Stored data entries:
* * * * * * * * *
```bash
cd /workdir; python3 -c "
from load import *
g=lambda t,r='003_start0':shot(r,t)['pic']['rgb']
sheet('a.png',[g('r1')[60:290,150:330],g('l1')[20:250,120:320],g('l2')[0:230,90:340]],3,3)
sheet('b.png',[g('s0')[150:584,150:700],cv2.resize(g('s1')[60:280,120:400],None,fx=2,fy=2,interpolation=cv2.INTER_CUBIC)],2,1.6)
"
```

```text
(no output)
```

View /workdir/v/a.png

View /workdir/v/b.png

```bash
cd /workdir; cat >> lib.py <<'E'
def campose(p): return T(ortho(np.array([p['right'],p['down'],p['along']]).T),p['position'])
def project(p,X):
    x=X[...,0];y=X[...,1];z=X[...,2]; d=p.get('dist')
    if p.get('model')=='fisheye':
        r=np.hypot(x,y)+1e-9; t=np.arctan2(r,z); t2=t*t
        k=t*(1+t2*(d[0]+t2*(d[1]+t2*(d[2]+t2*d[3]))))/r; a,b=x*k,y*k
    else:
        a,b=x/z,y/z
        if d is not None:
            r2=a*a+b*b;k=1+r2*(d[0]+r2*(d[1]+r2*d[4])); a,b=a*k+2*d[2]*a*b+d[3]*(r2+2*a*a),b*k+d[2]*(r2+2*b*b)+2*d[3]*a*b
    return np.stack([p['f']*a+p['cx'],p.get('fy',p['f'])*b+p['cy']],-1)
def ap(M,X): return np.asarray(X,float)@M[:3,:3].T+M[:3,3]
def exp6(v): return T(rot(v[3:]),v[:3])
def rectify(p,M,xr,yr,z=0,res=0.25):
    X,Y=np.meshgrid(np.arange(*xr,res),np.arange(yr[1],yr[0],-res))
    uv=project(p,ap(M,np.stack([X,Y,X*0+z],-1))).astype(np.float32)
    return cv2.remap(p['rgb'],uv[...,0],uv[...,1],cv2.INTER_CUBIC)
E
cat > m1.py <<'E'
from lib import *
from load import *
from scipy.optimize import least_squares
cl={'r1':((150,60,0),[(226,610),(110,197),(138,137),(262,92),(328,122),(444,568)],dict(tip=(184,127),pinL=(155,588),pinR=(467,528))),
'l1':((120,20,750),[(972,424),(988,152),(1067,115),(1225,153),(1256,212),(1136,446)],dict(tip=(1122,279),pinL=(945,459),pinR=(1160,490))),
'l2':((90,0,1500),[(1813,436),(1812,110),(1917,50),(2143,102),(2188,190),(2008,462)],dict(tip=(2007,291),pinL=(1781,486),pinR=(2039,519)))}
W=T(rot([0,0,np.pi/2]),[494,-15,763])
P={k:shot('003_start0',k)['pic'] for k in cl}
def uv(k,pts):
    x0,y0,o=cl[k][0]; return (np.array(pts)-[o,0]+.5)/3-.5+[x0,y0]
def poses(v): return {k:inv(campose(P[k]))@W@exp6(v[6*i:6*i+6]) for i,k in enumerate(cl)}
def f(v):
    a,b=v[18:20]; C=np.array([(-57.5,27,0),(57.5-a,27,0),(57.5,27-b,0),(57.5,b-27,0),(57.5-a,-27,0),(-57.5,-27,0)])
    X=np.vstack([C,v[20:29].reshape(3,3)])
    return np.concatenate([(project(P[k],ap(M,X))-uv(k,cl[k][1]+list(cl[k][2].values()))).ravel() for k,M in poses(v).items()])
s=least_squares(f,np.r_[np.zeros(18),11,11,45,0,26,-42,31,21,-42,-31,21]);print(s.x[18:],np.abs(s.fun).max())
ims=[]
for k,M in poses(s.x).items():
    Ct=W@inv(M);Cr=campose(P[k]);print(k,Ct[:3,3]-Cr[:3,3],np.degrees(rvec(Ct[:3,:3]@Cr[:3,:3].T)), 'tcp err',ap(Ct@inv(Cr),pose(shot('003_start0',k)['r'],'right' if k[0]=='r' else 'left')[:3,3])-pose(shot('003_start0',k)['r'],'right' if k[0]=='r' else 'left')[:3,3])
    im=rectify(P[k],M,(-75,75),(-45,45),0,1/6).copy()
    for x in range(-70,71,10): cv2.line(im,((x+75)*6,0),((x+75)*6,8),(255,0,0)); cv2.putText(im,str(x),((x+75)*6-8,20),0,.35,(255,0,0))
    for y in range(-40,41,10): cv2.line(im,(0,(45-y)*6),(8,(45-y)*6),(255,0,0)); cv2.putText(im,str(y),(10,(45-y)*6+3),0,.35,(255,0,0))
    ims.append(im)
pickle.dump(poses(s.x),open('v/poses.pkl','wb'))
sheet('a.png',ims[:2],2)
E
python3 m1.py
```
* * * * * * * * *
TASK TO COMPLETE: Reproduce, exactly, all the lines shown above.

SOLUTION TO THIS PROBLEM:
```bash
cd /workdir; python3 -c "
from load import *
g=lambda t,r='003_start0':shot(r,t)['pic']['rgb']
sheet('a.png',[g('r1')[60:290,150:330],g('l1')[20:250,120:320],g('l2')[0:230,90:340]],3,3)
sheet('b.png',[g('s0')[150:584,150:700],cv2.resize(g('s1')[60:280,120:400],None,fx=2,fy=2,interpolation=cv2.INTER_CUBIC)],2,1.6)
"
```

```text
(no output)
```

View /workdir/v/a.png

View /workdir/v/b.png

```bash
cd /workdir; cat >> lib.py <<'E'
def campose(p): return T(ortho(np.array([p['right'],p['down'],p['along']]).T),p['position'])
def project(p,X):
    x=X[...,0];y=X[...,1];z=X[...,2]; d=p.get('dist')
    if p.get('model')=='fisheye':
        r=np.hypot(x,y)+1e-9; t=np.arctan2(r,z); t2=t*t
        k=t*(1+t2*(d[0]+t2*(d[1]+t2*(d[2]+t2*d[3]))))/r; a,b=x*k,y*k
    else:
        a,b=x/z,y/z
        if d is not None:
            r2=a*a+b*b;k=1+r2*(d[0]+r2*(d[1]+r2*d[4])); a,b=a*k+2*d[2]*a*b+d[3]*(r2+2*a*a),b*k+d[2]*(r2+2*b*b)+2*d[3]*a*b
    return np.stack([p['f']*a+p['cx'],p.get('fy',p['f'])*b+p['cy']],-1)
def ap(M,X): return np.asarray(X,float)@M[:3,:3].T+M[:3,3]
def exp6(v): return T(rot(v[3:]),v[:3])
def rectify(p,M,xr,yr,z=0,res=0.25):
    X,Y=np.meshgrid(np.arange(*xr,res),np.arange(yr[1],yr[0],-res))
    uv=project(p,ap(M,np.stack([X,Y,X*0+z],-1))).astype(np.float32)
    return cv2.remap(p['rgb'],uv[...,0],uv[...,1],cv2.INTER_CUBIC)
E
cat > m1.py <<'E'
from lib import *
from load import *
from scipy.optimize import least_squares
cl={'r1':((150,60,0),[(226,610),(110,197),(138,137),(262,92),(328,122),(444,568)],dict(tip=(184,127),pinL=(155,588),pinR=(467,528))),
'l1':((120,20,750),[(972,424),(988,152),(1067,115),(1225,153),(1256,212),(1136,446)],dict(tip=(1122,279),pinL=(945,459),pinR=(1160,490))),
'l2':((90,0,1500),[(1813,436),(1812,110),(1917,50),(2143,102),(2188,190),(2008,462)],dict(tip=(2007,291),pinL=(1781,486),pinR=(2039,519)))}
W=T(rot([0,0,np.pi/2]),[494,-15,763])
P={k:shot('003_start0',k)['pic'] for k in cl}
def uv(k,pts):
    x0,y0,o=cl[k][0]; return (np.array(pts)-[o,0]+.5)/3-.5+[x0,y0]
def poses(v): return {k:inv(campose(P[k]))@W@exp6(v[6*i:6*i+6]) for i,k in enumerate(cl)}
def f(v):
    a,b=v[18:20]; C=np.array([(-57.5,27,0),(57.5-a,27,0),(57.5,27-b,0),(57.5,b-27,0),(57.5-a,-27,0),(-57.5,-27,0)])
    X=np.vstack([C,v[20:29].reshape(3,3)])
    return np.concatenate([(project(P[k],ap(M,X))-uv(k,cl[k][1]+list(cl[k][2].values()))).ravel() for k,M in poses(v).items()])
s=least_squares(f,np.r_[np.zeros(18),11,11,45,0,26,-42,31,21,-42,-31,21]);print(s.x[18:],np.abs(s.fun).max())
ims=[]
for k,M in poses(s.x).items():
    Ct=W@inv(M);Cr=campose(P[k]);print(k,Ct[:3,3]-Cr[:3,3],np.degrees(rvec(Ct[:3,:3]@Cr[:3,:3].T)), 'tcp err',ap(Ct@inv(Cr),pose(shot('003_start0',k)['r'],'right' if k[0]=='r' else 'left')[:3,3])-pose(shot('003_start0',k)['r'],'right' if k[0]=='r' else 'left')[:3,3])
    im=rectify(P[k],M,(-75,75),(-45,45),0,1/6).copy()
    for x in range(-70,71,10): cv2.line(im,((x+75)*6,0),((x+75)*6,8),(255,0,0)); cv2.putText(im,str(x),((x+75)*6-8,20),0,.35,(255,0,0))
    for y in range(-40,41,10): cv2.line(im,(0,(45-y)*6),(8,(45-y)*6),(255,0,0)); cv2.putText(im,str(y),(10,(45-y)*6+3),0,.35,(255,0,0))
    ims.append(im)
pickle.dump(poses(s.x),open('v/poses.pkl','wb'))
sheet('a.png',ims[:2],2)
E
python3 m1.py
```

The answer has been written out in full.